If you do not have this, please check the RiboGalaxy help page under "Alignments to a transcriptome" for a method to obtain the transcriptome from UCSC.

Once you have the transcriptome, please follow these steps to pre-process, align RiboSeq/RNASeq data (fastq) to the transcriptome and perform RiboSeq Analysis.

  1. Pre-processing tools -> Cutadapt
  2. Pre-processing tools -> Remove rRNA using Bowtie
  3. Transcriptome Mapping -> Align to transcriptome using Bowtie

    Select the reference transcriptome obtained from UCSC.

    The output will be a SAM file.
  4. RiboSeq Analysis -> Prepare riboSeqR input

    Select the SAM format file from step 3.
  5. RiboSeq Analysis -> Triplet Periodicity

    Select "Prepare riboSeqR input (R data file)" produced from step 4.

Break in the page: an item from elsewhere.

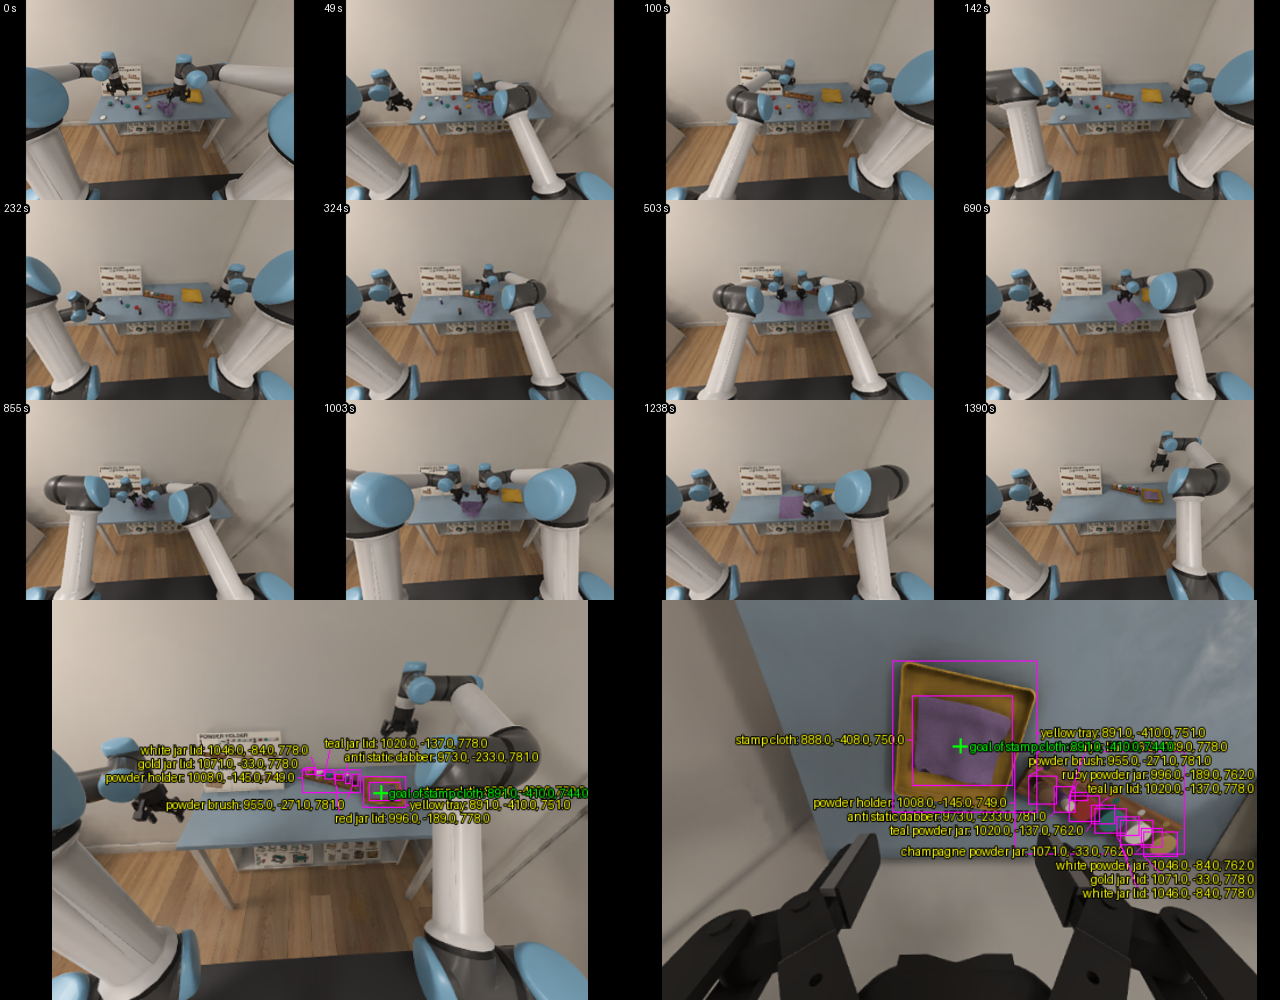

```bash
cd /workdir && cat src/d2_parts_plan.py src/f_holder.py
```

    Under findCDS parameters, select the transcriptome obtained from UCSC.


Regards,
Vimal


(20-Jul-2015 11:51 AM)MaximilianAnders Wrote:  Hi Jamesp,

we have also tried using our own mapped data using your suggestion.

When it comes to choosing a fitting transcriptome in step II of the riboseq analysis we are puzzled, which one to choose, as none is provided?

Since we are mapping to the genome, we never needed a transcriptome using our conventional methods.

Here, it seems a transcriptome needs to be selected though.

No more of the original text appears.